Kurkuma ist aufgrund seiner erstaunlichen heilenden Eigenschaften sehr beliebt geworden, aber Forscher geben an, dass es am effektivsten ist, wenn es mit schwarzem Pfeffer kombiniert wird. Warum? Weil das Piperin in schwarzem Pfeffer dem Körper hilft, die erstaunlichen Vorteile von Kurkuma zu absorbieren.

Aktuelle Studien geben Auskunft über die positiven Wirkungen verschiedener Gewürze wie schwarzer Pfeffer und Kurkuma und darüber, wie sie dazu beitragen können, das Krebsrisiko zu senken. Schwarzer Pfeffer enthält eine bioaktive Verbindung ähnlich Capsaicin namens Piperin. Diese Verbindung hilft, Apoptose zu induzieren, die Tumore fernhalten kann. Das zusammen mit den krebsbekämpfenden Wirkungen von Kurkuma macht dies zu einer großartigen Kombination. ( 2 )

Weitere  Untersuchungen zur Bedeutung von Pfefferkörnern als krebsbekämpfende Lebensmittel sind Untersuchungen an der Dalhousie-Universität in Halifax, Nova Scotia. Es wurde festgestellt, dass Piperin “das Wachstum von Krebszellen hemmt, obwohl der Wirkungsmechanismus nicht gut verstanden ist”. Piperin hemmte sowohl das Wachstum von Darmkrebszellen als auch induzierte Apoptose in einigen Zellen, was “den ersten Beweis dafür liefert, dass Piperin bei der Behandlung von Darmkrebs nützlich sein kann”. ( 3 )

2. Verdauungshilfe

Schwarzer Pfeffer sendet eine Nachricht an den Magen, um Salzsäure freizusetzen. Es ist diese Säure, die hilft, die Verdauung zu verbessern. Durch diesen Prozess kann es helfen, Sodbrennen, Verdauungsstörungen und sogar Gas zu beseitigen.
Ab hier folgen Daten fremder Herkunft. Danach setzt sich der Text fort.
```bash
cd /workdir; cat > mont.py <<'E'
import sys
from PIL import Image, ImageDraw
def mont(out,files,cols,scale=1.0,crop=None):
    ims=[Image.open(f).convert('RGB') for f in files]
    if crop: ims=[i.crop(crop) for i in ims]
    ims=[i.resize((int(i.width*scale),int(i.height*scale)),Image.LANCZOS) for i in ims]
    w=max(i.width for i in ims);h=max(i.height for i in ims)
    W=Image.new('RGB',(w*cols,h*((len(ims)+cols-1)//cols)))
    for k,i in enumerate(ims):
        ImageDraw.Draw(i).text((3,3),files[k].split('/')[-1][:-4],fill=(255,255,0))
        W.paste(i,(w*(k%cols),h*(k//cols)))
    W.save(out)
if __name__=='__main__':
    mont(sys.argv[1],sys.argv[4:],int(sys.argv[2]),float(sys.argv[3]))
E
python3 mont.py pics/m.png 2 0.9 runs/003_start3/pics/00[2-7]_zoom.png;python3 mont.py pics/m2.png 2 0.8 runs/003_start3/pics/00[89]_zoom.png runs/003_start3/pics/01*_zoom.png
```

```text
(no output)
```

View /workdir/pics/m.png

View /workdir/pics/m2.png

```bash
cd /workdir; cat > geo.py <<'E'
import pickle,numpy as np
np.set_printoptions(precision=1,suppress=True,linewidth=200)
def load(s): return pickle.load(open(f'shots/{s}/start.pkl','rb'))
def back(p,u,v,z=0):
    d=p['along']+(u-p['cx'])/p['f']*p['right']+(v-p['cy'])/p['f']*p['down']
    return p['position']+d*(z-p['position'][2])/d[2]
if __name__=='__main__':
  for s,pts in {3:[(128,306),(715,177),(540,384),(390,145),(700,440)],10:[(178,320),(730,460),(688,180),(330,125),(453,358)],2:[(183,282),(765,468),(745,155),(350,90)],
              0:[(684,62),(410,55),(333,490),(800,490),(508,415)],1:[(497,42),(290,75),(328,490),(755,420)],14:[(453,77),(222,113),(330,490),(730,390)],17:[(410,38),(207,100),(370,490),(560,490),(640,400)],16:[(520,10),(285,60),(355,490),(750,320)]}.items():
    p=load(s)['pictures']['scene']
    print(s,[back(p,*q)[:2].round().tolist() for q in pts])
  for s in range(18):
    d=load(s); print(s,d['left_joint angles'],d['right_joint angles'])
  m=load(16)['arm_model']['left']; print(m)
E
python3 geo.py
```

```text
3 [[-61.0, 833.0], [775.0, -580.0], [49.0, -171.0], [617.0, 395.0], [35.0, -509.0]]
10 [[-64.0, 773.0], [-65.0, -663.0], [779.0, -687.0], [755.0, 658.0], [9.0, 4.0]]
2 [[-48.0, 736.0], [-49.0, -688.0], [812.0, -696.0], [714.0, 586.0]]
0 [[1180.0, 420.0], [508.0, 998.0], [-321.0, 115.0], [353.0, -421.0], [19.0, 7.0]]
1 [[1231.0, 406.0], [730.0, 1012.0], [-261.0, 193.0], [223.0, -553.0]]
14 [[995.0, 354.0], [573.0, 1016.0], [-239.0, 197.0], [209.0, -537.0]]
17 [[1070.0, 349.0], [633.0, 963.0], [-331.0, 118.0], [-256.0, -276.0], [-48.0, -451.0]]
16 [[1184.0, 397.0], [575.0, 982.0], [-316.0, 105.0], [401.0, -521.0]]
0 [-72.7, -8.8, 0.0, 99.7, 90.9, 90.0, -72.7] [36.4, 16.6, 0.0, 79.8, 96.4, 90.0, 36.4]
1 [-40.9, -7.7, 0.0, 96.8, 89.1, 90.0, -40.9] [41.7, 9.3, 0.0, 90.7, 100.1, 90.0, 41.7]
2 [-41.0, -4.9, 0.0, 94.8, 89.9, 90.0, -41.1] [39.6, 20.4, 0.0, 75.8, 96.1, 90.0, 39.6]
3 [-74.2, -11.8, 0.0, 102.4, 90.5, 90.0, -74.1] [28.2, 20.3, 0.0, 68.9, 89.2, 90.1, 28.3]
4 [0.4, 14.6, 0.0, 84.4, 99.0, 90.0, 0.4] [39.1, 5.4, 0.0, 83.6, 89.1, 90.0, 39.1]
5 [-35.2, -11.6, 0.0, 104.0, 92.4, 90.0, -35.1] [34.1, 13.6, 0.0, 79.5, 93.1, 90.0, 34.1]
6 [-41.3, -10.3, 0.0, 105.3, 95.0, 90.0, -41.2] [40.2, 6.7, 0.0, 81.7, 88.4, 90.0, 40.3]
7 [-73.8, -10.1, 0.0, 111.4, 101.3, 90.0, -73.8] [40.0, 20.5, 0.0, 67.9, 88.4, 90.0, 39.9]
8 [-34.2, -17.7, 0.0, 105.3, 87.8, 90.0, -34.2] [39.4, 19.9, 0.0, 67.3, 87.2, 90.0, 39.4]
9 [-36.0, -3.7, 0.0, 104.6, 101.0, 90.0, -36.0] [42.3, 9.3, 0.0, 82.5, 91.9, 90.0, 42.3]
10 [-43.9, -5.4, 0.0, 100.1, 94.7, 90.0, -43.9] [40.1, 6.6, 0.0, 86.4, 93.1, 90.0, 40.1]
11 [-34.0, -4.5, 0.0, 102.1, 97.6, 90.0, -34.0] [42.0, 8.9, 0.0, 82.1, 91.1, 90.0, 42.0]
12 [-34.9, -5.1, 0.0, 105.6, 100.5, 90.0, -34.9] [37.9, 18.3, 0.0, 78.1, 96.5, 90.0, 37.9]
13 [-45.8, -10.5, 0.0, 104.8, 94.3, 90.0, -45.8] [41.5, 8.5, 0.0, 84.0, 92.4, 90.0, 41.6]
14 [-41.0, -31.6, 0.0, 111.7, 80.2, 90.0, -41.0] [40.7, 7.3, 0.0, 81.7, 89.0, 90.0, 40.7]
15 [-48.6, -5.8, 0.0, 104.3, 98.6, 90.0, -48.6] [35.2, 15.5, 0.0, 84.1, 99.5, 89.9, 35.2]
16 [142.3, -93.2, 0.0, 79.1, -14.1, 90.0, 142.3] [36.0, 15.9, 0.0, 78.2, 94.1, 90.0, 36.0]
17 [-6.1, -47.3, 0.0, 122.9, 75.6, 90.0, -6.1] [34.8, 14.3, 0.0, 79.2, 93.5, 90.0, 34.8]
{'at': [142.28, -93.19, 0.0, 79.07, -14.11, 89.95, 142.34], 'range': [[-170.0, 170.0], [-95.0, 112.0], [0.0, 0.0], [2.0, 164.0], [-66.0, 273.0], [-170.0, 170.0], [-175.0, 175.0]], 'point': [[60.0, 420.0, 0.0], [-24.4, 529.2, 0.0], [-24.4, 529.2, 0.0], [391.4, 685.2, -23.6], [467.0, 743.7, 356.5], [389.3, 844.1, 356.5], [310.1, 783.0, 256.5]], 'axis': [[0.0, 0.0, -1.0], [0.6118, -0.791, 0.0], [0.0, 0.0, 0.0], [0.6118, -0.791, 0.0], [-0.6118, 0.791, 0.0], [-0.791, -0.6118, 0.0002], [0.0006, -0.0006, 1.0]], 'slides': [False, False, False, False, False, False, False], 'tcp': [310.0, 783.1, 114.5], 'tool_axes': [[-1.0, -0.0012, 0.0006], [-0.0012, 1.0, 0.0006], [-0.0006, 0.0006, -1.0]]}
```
Magensäure ist die Salzsäurekomponente der Magensäfte, die sich im Magen bilden, um Nahrung für die Verdauung und Absorption durch den Darm vorzubereiten. Säure badet den Lebensmittelbolus oder die im Magen gespeicherte Lebensmittelmasse, um ihn abzubauen, damit er leicht verdaut werden kann. Es wird angenommen, dass das in Pfefferkörnern enthaltene Piperin dazu beitragen kann, die dringend benötigte Magensäure zu produzieren, sodass wir eine positive und gesunde Verdauungserfahrung haben. ( 4, 5 )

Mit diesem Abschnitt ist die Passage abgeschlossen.